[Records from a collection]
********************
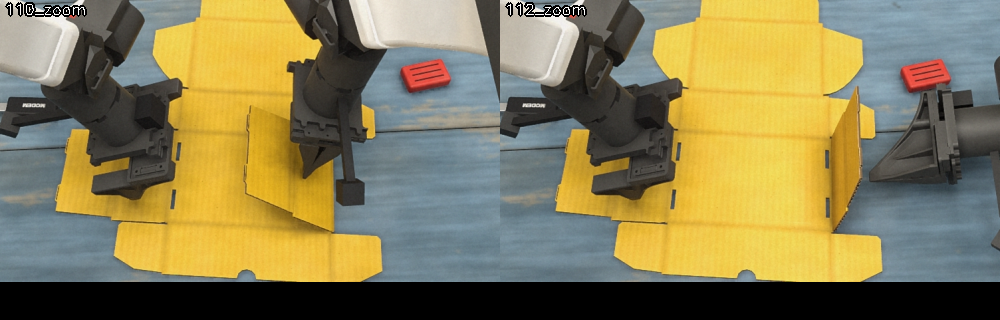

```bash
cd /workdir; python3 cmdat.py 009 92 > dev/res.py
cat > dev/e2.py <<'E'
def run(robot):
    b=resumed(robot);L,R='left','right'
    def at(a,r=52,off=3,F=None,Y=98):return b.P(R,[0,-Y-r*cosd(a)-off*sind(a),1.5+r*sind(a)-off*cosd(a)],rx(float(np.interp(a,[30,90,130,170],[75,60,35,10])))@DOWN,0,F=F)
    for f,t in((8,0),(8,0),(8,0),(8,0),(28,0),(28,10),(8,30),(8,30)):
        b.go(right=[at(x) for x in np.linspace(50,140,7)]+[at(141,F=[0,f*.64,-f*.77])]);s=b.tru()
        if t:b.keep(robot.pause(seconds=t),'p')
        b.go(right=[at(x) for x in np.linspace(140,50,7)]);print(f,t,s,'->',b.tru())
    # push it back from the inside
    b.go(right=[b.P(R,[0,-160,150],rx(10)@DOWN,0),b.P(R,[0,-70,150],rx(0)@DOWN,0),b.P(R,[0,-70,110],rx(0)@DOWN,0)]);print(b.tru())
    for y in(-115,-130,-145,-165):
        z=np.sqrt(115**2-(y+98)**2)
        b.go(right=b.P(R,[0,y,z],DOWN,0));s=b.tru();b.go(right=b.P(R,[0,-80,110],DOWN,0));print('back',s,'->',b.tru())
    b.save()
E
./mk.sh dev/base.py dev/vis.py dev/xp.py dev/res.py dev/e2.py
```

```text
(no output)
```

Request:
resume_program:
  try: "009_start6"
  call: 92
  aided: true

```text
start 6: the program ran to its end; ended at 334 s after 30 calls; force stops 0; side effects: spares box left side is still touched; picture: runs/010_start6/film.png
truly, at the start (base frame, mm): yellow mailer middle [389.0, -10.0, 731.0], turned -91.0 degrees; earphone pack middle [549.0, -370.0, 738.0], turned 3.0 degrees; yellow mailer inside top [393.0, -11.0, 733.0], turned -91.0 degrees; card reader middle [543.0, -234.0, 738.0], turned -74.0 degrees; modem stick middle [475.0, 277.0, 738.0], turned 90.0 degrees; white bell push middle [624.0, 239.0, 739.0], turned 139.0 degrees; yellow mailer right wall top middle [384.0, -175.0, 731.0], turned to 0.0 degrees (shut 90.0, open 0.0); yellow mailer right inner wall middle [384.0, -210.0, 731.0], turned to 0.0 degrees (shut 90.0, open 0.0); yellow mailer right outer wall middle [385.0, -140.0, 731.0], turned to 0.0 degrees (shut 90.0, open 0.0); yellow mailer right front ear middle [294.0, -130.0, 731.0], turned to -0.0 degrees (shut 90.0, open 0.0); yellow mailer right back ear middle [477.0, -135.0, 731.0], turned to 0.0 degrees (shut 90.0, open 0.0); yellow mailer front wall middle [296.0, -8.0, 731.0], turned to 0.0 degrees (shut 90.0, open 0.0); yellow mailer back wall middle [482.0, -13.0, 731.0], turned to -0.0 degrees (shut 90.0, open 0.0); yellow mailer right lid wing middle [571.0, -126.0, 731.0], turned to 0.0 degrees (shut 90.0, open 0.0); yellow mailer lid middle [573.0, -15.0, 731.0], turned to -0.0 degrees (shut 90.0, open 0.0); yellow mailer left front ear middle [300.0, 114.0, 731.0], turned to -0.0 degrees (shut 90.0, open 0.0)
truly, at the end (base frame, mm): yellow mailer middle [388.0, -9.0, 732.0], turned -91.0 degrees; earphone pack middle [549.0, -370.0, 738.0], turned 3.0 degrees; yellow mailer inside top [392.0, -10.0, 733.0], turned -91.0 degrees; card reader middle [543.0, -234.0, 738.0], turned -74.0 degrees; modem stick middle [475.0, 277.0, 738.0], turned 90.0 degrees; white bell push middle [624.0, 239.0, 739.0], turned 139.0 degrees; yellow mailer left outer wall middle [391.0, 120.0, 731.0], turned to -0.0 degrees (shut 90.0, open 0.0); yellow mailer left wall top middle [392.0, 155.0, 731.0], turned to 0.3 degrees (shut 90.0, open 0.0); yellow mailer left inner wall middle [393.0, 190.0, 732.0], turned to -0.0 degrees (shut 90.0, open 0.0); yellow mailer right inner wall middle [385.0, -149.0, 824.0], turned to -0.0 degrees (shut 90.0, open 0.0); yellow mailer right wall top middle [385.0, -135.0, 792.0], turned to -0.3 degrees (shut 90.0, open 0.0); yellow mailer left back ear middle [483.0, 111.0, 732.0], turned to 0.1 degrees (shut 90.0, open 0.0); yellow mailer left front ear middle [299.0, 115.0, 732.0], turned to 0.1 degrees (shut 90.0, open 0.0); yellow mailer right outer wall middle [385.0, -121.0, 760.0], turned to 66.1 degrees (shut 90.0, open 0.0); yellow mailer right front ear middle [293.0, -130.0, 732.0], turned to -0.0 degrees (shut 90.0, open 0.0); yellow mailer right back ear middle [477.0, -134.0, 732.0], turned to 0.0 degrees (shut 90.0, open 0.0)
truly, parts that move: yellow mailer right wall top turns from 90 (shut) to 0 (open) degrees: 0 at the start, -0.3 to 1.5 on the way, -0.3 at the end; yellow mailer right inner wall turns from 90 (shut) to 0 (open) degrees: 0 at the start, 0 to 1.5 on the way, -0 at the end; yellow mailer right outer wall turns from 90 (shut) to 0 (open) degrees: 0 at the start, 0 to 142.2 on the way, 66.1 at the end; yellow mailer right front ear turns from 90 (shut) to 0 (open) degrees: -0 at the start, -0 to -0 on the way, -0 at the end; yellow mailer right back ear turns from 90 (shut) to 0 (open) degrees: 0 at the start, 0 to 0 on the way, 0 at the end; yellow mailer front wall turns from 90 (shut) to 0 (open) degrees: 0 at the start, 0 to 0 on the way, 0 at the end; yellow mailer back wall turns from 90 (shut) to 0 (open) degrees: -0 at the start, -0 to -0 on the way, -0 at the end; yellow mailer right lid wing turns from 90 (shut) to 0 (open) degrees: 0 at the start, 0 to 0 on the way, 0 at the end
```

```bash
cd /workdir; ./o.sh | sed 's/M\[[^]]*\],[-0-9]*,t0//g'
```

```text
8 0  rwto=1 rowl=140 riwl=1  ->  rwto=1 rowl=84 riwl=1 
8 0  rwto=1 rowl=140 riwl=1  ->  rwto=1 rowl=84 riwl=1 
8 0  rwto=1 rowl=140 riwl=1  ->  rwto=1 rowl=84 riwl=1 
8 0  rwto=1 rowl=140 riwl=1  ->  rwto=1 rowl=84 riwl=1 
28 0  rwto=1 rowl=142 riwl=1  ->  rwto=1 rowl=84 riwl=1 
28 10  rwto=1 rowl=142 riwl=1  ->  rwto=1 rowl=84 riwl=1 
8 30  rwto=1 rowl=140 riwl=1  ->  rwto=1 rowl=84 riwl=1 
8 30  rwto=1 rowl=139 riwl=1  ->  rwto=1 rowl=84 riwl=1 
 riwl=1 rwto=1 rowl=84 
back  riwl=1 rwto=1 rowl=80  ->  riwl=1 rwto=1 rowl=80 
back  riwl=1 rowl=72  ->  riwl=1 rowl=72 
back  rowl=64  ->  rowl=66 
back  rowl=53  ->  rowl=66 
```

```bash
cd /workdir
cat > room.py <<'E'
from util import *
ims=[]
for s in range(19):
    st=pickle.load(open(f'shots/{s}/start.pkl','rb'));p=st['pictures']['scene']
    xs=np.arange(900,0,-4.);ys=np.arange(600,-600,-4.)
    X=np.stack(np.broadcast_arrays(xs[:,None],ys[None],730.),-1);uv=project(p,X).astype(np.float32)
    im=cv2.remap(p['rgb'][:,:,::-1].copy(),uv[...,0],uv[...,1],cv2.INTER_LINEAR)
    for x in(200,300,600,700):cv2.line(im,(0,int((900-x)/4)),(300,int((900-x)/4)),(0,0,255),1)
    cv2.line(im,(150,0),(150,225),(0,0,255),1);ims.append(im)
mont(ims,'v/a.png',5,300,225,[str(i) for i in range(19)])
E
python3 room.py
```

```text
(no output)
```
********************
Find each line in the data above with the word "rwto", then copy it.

8 0  rwto=1 rowl=140 riwl=1  ->  rwto=1 rowl=84 riwl=1 
8 0  rwto=1 rowl=140 riwl=1  ->  rwto=1 rowl=84 riwl=1 
8 0  rwto=1 rowl=140 riwl=1  ->  rwto=1 rowl=84 riwl=1 
8 0  rwto=1 rowl=140 riwl=1  ->  rwto=1 rowl=84 riwl=1 
28 0  rwto=1 rowl=142 riwl=1  ->  rwto=1 rowl=84 riwl=1 
28 10  rwto=1 rowl=142 riwl=1  ->  rwto=1 rowl=84 riwl=1 
8 30  rwto=1 rowl=140 riwl=1  ->  rwto=1 rowl=84 riwl=1 
8 30  rwto=1 rowl=139 riwl=1  ->  rwto=1 rowl=84 riwl=1 
 riwl=1 rwto=1 rowl=84 
back  riwl=1 rwto=1 rowl=80  ->  riwl=1 rwto=1 rowl=80 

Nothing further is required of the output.